Wednesday, 28 February 2007
Public Lecture: Brad Braxton on Paul and Racism
I want to plug this event being held at Manchester Cathedral on Wednesday March 14th at 7.30 p.m. admission free:
Reversing the Curse of Racism: The Apostle Paul, the Black Pulpit, and International Reparations
Dr Brad R Braxton
Given as part of this year's Bray Lectureship Tour organised by USPG and SPCK
The writings of St Paul have been criticised by some as offering support for slavery, patriarchy and sexism – and, as a consequence, black preachers in particular have avoided using Paul’s letters to challenge social oppression.

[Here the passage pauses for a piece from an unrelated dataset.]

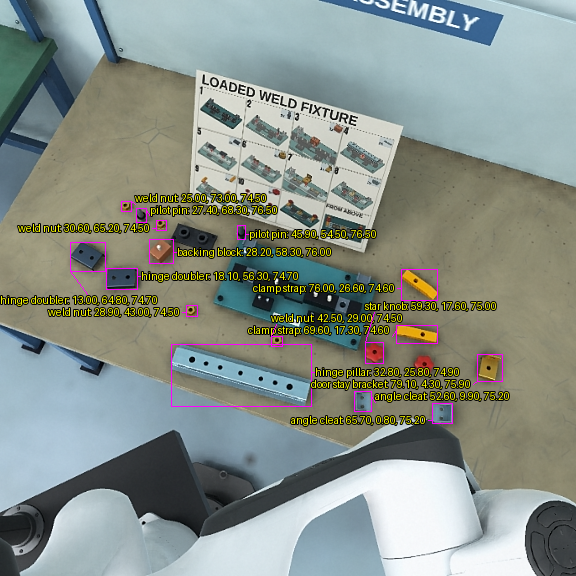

But at a series of public lectures in March, the black American theologian Dr Brad R Braxton will argue that Paul’s letters contain a great deal of material that can be used to tackle racism.

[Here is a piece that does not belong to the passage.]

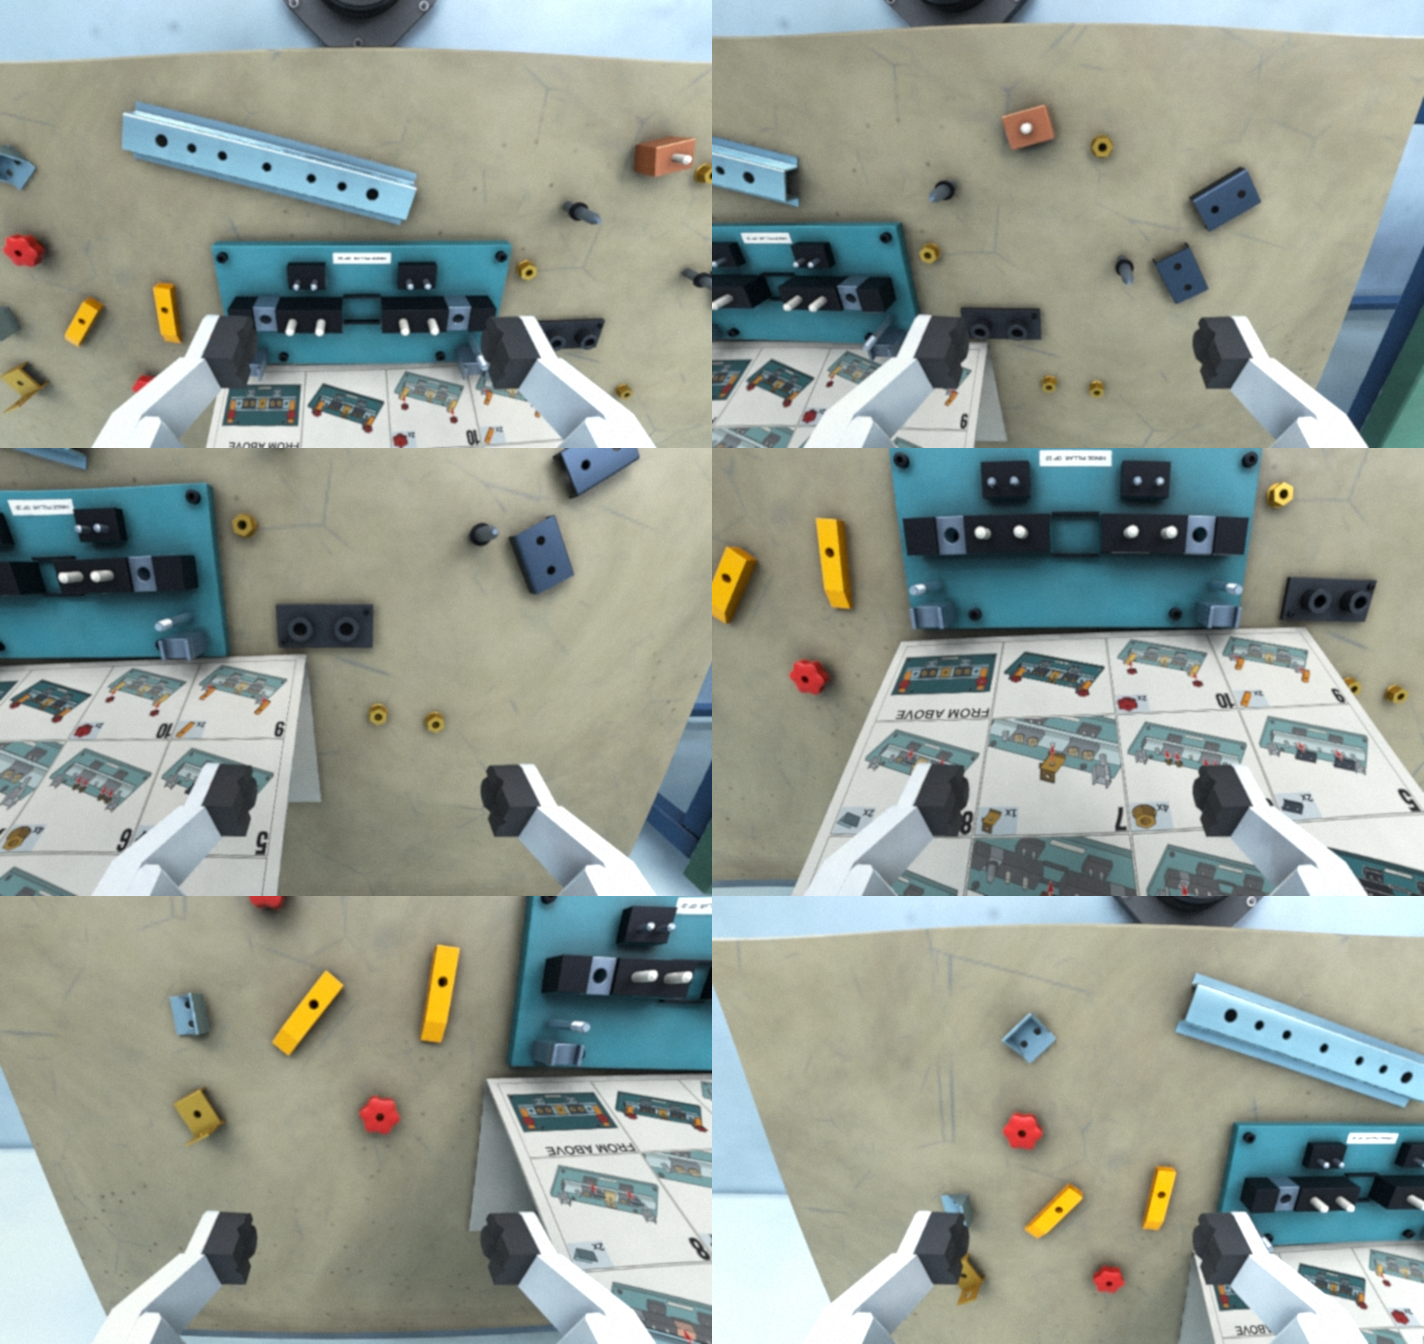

Dr Braxton has been invited to put forward his ideas as part of the Bray Lectureship tour, which is organised every two years by USPG and SPCK in honour of the Revd Dr Thomas Bray, who founded the two societies 300 years ago.
The theme for Dr Braxton’s lecture tour – entitled Reversing the Curse of Racism: The Apostle Paul, the Black Pulpit, and International Reparations – has been chosen to coincide with this year’s bicentenary of William Wilberforce’s Act of Parliament to abolish the British slave trade.
Dr Braxton is Associate Professor of Homiletics and New Testament at Vanderbilt University Divinity School, in Nashville, Tennessee.
Brad is a good friend of mine and a compelling preacher and speaker. Please come along to support him if you are in Manchester on that date.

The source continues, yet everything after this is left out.